The Rev. J. De Jong acceded to my request to pub­lish the letter I sent to him from California in re cor­respondence with the Netherlands. In that letter I stated that the letter proposed by the Rev. De Jong to the committee was “perfectly all right for the pur­pose.”

Concerning this statement the following:

1.  I can only say that I am very sorry that I ever made such a statement, and thereby led the Rev. De Jong and also the Rev. Ophoff to believe that I agreed with the entire contents of the letter. I cannot un­derstand nor will I attempt to explain the statement. It certainly did not, at the time, any more than it does now, express my conviction concerning the contents of the letter in question. Of this fact there are more than one witnesses. That I did not agree with the contents of the letter is very evident from the clear cut and splendid editorial written in the last Con­cordia by the Rev. De Boer, whose testimony to this effect is as unsolicited as it is unexpected. How, then, did I ever come to write such a statement? I do not know. All I can say is that, at the time, I was still far below par because of my then recent illness. I was not on the alert. Nor did I feel like arguing, especially not on paper, because it was very difficult for me to write. Nevertheless, I apologize for the statement and say peccavi.

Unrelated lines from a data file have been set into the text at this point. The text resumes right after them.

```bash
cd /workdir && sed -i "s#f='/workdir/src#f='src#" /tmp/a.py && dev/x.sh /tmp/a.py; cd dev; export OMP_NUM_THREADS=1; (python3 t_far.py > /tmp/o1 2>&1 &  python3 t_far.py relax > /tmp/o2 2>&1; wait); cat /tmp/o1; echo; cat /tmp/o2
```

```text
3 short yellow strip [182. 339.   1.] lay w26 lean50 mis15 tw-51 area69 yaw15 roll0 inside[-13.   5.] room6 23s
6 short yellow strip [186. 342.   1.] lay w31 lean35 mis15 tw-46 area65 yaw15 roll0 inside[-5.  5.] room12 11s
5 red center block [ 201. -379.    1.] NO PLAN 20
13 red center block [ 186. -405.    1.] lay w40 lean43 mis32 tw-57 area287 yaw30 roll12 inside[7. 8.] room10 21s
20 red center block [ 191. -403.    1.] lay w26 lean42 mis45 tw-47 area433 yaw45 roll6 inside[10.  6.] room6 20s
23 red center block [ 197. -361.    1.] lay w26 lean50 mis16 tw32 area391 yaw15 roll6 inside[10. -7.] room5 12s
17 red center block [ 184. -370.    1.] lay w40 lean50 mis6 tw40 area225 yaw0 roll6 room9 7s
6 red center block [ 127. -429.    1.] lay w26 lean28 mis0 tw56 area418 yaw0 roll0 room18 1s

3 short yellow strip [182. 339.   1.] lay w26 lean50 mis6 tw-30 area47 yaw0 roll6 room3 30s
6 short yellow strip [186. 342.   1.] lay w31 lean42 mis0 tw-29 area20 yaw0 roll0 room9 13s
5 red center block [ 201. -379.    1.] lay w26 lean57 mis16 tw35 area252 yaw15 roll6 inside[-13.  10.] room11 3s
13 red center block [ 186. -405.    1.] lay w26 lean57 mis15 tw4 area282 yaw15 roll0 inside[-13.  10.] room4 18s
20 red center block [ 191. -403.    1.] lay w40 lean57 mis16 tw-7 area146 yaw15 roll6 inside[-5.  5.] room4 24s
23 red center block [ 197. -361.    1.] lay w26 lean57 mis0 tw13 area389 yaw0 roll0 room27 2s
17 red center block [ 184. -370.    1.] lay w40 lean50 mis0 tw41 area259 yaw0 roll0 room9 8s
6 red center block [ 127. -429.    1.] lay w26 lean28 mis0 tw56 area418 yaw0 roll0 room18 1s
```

2.  From the rest of the contents of my letter the Rev. De Jong should have and must have received the impression that I did not like his proposed letter. I wanted to wait, and he should have waited rather than press the Rev. Ophoff to sign. I pronounced it a begging letter, and I did not like to beg. The Rev. De Jong was in the hurry, and there was no need for hurry.

3.  This matter proves that important business of any committee should never be transacted by corres­pondence, but only in a properly called meeting of the committee. In such a meeting the matter could have been properly discussed. If that had been done I am sure that the letter as proposed by the Rev. J. De Jong would never have been sent. Had I, as chair­man of the committee for correspondence, been on the alert, this is what I should have replied to the letter of the Rev. De Jong, and nothing more.

4.  All this, however, concerns only a personal blunder on my part, for which I once more apologize. What is far more important is the fact that synod con­demned the letter of the committee, and neutralized its effect be adopting a substitute letter from which all the obnoxious clauses were eliminated. That this is a fact is also corroborated by the aforementioned edit­orial in Concordia by the Rev. De Boer, who, however, is of the opinion that we should have expressed the disapproval in stronger and more definite terms. And the editor, too, was delegate to synod at the time. This is, after all, the important question, for it proves that our churches at the time of the synod of 1948 were not ready to open the door of our churches to the doctrine and members of the Liberated churches.